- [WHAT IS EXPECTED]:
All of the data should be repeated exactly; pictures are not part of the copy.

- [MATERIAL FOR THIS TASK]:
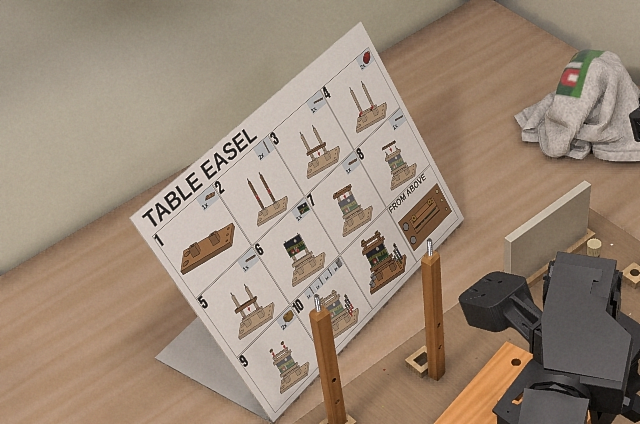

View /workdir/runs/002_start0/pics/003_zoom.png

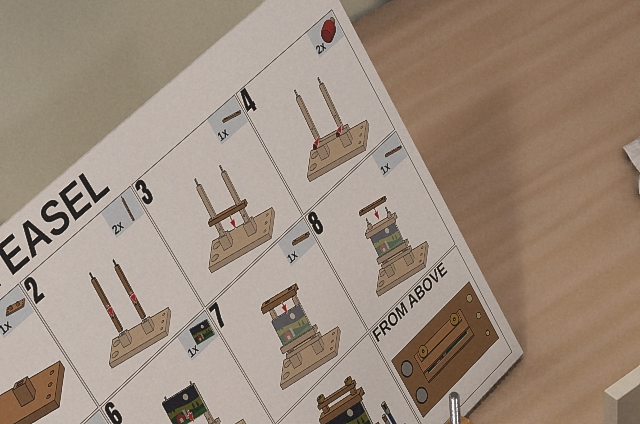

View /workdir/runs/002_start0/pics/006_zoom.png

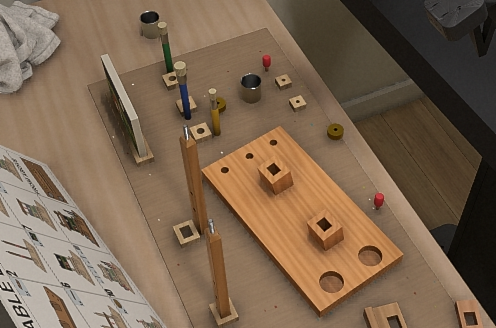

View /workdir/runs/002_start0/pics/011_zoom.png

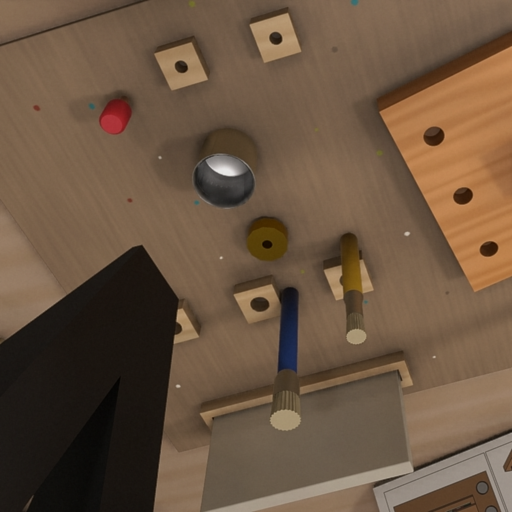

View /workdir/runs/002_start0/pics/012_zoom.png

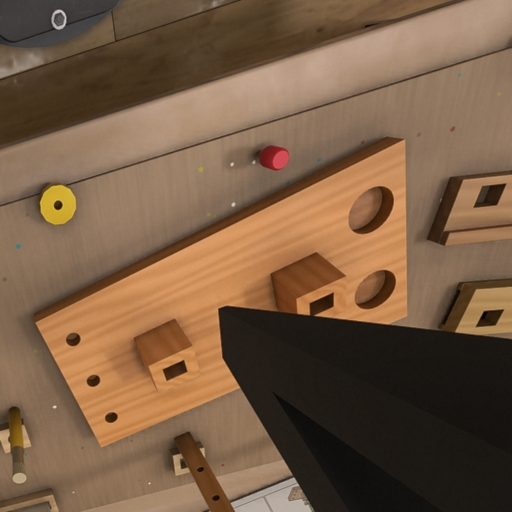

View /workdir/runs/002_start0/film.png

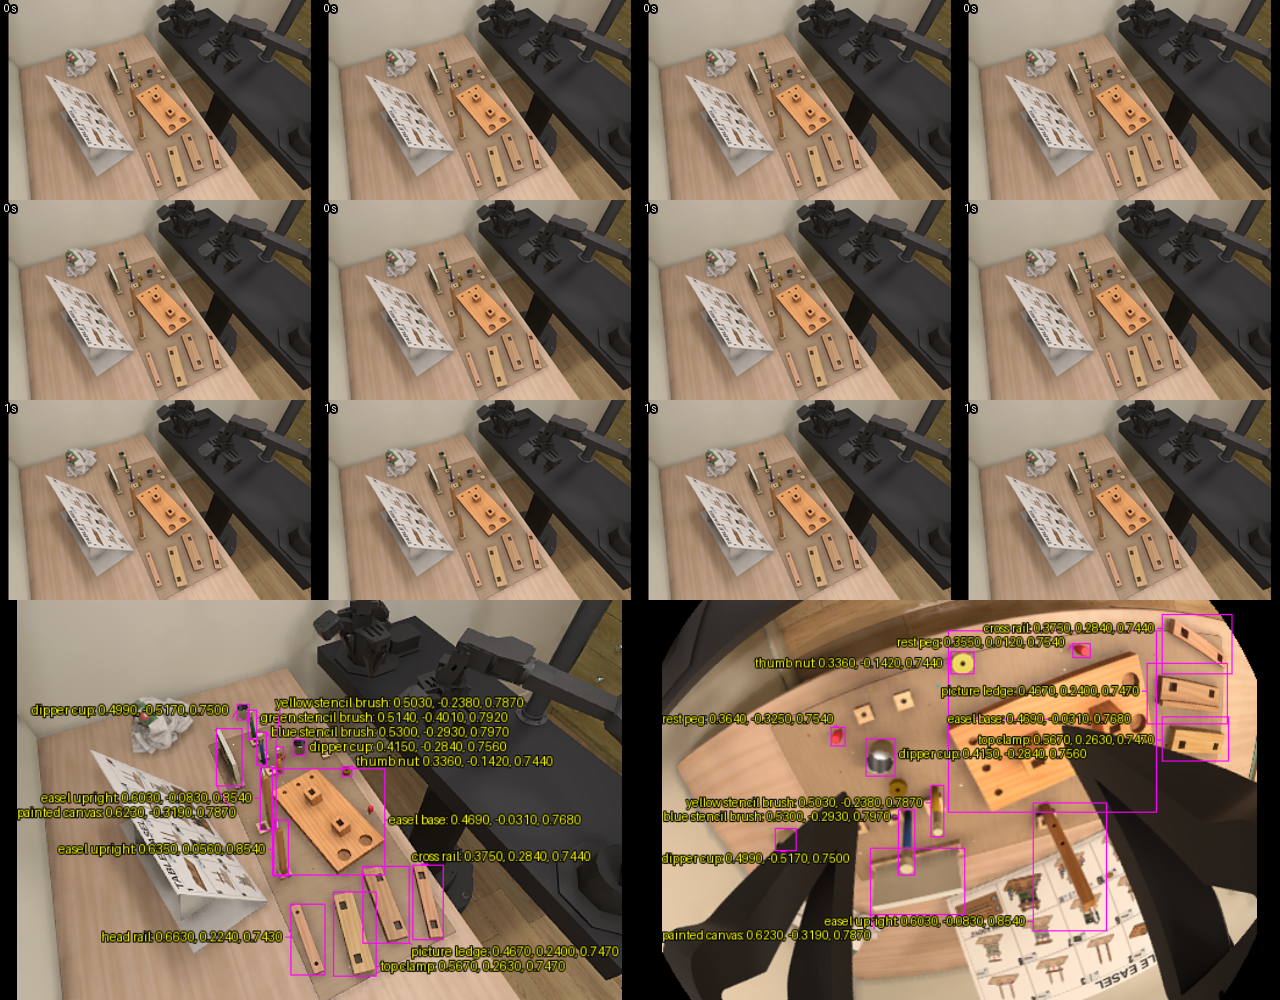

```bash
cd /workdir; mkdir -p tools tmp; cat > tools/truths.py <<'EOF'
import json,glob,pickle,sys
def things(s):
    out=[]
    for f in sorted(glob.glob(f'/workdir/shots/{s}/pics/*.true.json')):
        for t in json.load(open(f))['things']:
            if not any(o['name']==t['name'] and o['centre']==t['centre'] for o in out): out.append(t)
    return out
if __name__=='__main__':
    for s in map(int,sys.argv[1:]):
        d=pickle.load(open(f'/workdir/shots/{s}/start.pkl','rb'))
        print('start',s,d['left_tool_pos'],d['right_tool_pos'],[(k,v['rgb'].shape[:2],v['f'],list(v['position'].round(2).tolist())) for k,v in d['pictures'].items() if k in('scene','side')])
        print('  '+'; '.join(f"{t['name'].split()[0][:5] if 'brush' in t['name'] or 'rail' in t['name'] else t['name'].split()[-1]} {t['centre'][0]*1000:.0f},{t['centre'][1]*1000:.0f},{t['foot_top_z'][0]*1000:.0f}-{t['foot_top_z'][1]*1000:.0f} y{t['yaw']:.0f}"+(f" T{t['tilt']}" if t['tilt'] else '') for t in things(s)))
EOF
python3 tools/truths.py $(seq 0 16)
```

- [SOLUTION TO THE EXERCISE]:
View /workdir/runs/002_start0/pics/003_zoom.png


View /workdir/runs/002_start0/pics/006_zoom.png


View /workdir/runs/002_start0/pics/011_zoom.png


View /workdir/runs/002_start0/pics/012_zoom.png


View /workdir/runs/002_start0/film.png


```bash
cd /workdir; mkdir -p tools tmp; cat > tools/truths.py <<'EOF'
import json,glob,pickle,sys
def things(s):
    out=[]
    for f in sorted(glob.glob(f'/workdir/shots/{s}/pics/*.true.json')):
        for t in json.load(open(f))['things']:
            if not any(o['name']==t['name'] and o['centre']==t['centre'] for o in out): out.append(t)
    return out
if __name__=='__main__':
    for s in map(int,sys.argv[1:]):
        d=pickle.load(open(f'/workdir/shots/{s}/start.pkl','rb'))
        print('start',s,d['left_tool_pos'],d['right_tool_pos'],[(k,v['rgb'].shape[:2],v['f'],list(v['position'].round(2).tolist())) for k,v in d['pictures'].items() if k in('scene','side')])
        print('  '+'; '.join(f"{t['name'].split()[0][:5] if 'brush' in t['name'] or 'rail' in t['name'] else t['name'].split()[-1]} {t['centre'][0]*1000:.0f},{t['centre'][1]*1000:.0f},{t['foot_top_z'][0]*1000:.0f}-{t['foot_top_z'][1]*1000:.0f} y{t['yaw']:.0f}"+(f" T{t['tilt']}" if t['tilt'] else '') for t in things(s)))
EOF
python3 tools/truths.py $(seq 0 16)
```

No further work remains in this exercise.